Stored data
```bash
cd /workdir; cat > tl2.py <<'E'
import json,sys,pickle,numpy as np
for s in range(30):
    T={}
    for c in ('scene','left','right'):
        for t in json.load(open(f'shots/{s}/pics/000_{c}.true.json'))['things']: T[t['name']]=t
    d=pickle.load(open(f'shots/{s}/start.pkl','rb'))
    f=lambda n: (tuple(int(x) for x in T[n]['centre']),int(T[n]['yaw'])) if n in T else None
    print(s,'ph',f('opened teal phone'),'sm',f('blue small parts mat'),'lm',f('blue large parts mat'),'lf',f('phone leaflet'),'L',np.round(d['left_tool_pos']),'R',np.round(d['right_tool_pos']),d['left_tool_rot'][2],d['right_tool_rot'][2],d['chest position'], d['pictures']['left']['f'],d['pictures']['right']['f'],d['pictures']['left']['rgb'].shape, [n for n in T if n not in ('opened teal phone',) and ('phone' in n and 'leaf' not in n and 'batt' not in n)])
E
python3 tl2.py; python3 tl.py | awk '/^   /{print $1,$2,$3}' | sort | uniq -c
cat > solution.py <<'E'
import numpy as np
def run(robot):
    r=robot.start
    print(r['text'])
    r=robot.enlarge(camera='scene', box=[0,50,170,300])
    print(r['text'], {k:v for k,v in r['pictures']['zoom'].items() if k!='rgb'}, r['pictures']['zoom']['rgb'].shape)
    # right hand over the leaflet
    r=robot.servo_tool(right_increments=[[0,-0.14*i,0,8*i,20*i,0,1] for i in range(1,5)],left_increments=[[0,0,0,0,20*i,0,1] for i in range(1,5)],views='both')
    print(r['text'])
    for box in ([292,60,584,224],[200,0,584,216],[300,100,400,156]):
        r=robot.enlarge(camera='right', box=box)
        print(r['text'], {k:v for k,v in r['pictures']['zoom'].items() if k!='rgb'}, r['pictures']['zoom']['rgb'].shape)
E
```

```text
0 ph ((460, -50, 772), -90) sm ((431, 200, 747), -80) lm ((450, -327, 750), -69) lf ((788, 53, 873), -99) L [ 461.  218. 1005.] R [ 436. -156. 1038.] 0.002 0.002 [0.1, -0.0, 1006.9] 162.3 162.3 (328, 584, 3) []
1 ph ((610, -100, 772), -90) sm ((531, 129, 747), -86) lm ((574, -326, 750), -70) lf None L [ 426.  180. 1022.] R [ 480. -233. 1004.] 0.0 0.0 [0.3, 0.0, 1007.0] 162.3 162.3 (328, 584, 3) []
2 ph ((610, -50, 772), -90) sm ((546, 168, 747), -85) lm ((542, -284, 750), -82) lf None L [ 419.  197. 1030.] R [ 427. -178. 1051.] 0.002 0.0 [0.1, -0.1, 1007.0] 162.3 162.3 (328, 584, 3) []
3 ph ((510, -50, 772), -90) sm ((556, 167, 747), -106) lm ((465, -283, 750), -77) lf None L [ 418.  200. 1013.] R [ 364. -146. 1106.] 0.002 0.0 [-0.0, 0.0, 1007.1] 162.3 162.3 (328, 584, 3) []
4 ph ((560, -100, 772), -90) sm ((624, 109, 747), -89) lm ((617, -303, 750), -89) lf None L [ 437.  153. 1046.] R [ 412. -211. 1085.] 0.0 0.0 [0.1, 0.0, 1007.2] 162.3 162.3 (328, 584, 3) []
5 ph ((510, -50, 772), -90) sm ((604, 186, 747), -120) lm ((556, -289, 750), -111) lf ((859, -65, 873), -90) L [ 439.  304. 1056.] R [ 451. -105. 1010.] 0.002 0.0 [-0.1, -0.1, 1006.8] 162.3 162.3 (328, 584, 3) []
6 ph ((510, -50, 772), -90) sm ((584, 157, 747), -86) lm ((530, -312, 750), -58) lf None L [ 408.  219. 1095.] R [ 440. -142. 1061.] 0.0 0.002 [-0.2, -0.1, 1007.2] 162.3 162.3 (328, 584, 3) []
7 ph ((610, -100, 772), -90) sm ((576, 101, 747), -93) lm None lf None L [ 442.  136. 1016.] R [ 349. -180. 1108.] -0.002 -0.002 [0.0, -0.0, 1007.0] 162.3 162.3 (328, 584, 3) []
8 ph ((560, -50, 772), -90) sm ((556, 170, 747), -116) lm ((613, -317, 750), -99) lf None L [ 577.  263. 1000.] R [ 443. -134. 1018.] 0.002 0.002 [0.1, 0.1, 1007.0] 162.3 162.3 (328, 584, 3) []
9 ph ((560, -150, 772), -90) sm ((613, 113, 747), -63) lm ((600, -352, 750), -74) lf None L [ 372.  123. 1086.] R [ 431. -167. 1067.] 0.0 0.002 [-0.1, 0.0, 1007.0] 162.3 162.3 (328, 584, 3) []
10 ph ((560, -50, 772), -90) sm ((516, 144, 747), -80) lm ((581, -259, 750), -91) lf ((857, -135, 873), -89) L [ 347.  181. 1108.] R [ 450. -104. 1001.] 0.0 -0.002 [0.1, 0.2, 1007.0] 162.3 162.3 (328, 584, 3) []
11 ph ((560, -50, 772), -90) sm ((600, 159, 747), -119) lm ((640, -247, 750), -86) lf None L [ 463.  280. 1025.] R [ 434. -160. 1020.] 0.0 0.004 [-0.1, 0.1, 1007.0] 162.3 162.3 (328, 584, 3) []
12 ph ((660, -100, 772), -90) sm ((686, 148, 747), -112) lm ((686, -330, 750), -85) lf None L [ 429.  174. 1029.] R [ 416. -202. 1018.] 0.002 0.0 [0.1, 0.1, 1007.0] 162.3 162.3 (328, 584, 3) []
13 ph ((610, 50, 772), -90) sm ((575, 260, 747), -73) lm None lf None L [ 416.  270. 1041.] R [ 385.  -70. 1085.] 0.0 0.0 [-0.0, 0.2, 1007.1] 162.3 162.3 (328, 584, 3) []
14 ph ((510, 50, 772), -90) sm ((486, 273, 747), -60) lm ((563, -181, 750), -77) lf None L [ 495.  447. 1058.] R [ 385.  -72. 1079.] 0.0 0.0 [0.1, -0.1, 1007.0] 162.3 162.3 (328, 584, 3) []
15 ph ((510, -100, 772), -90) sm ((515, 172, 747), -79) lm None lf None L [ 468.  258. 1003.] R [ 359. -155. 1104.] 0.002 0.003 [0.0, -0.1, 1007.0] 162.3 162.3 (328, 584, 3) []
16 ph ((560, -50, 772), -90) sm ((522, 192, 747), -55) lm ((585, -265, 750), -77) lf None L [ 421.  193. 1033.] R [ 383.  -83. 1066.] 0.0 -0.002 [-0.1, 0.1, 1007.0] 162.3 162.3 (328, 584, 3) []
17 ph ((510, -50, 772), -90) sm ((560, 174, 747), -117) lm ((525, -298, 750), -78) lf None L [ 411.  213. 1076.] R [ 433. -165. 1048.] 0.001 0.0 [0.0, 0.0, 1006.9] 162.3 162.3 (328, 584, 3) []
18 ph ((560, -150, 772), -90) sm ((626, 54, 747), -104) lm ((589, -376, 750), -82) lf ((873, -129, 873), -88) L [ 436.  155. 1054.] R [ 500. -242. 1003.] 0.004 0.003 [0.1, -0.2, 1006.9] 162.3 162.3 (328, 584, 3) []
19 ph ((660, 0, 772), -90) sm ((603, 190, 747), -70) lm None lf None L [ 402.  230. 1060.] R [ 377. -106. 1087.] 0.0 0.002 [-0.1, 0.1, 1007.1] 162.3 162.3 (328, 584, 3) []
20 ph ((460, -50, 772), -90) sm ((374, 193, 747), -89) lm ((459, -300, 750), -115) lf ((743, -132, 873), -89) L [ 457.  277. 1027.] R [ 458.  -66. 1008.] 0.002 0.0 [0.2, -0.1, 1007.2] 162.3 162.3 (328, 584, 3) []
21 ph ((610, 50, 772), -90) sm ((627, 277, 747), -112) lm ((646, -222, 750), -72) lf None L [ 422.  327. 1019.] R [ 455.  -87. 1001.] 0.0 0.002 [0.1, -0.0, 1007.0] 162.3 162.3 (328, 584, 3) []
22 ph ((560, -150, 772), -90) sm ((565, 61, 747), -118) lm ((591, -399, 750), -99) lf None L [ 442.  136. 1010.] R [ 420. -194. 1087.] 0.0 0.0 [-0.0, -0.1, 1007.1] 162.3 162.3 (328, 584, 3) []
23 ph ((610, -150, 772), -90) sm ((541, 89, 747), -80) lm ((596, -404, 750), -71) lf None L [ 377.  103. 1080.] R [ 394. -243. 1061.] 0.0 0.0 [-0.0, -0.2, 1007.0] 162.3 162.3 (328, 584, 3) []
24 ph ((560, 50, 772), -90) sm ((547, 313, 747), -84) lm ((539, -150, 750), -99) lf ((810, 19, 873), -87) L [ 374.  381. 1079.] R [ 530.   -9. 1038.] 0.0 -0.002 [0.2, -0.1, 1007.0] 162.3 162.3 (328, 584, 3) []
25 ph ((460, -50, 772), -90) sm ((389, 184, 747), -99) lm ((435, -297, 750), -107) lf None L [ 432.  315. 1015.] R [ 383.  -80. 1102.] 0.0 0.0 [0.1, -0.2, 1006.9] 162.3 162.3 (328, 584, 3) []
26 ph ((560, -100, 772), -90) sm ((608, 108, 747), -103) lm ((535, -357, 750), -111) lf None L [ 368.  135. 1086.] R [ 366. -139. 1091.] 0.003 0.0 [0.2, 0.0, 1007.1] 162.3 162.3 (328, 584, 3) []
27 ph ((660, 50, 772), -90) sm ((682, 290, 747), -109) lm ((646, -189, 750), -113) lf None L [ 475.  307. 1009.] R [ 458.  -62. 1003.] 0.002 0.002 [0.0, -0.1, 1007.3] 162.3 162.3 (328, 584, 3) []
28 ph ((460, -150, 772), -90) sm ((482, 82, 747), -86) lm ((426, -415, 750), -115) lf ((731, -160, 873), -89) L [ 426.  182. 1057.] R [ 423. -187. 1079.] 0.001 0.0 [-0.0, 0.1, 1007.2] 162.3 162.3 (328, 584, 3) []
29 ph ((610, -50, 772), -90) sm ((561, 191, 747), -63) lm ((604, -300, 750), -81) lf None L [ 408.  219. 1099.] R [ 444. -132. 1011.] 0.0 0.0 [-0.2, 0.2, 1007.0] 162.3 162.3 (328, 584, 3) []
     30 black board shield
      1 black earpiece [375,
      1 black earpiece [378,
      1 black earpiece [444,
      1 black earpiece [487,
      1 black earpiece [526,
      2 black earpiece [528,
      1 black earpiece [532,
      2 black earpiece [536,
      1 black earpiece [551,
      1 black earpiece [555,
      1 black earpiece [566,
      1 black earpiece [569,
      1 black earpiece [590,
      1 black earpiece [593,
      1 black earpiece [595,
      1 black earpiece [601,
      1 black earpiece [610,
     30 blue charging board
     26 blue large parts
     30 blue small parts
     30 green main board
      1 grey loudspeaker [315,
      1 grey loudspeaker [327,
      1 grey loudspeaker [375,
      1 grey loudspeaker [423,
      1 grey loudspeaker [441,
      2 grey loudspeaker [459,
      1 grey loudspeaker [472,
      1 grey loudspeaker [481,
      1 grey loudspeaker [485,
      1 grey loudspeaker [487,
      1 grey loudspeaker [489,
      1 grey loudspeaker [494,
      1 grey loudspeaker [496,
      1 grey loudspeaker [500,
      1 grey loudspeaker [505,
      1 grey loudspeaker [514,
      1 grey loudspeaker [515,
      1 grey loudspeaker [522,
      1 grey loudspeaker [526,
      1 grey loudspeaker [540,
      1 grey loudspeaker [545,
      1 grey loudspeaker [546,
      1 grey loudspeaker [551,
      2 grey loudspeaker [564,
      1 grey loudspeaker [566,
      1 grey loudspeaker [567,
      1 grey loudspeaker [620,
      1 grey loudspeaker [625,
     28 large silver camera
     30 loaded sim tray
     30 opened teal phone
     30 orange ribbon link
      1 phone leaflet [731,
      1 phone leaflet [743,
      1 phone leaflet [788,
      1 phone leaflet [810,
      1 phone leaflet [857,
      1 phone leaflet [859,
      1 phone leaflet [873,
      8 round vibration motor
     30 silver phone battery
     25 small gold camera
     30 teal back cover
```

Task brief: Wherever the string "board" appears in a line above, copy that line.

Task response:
     30 black board shield
     30 blue charging board
     30 green main board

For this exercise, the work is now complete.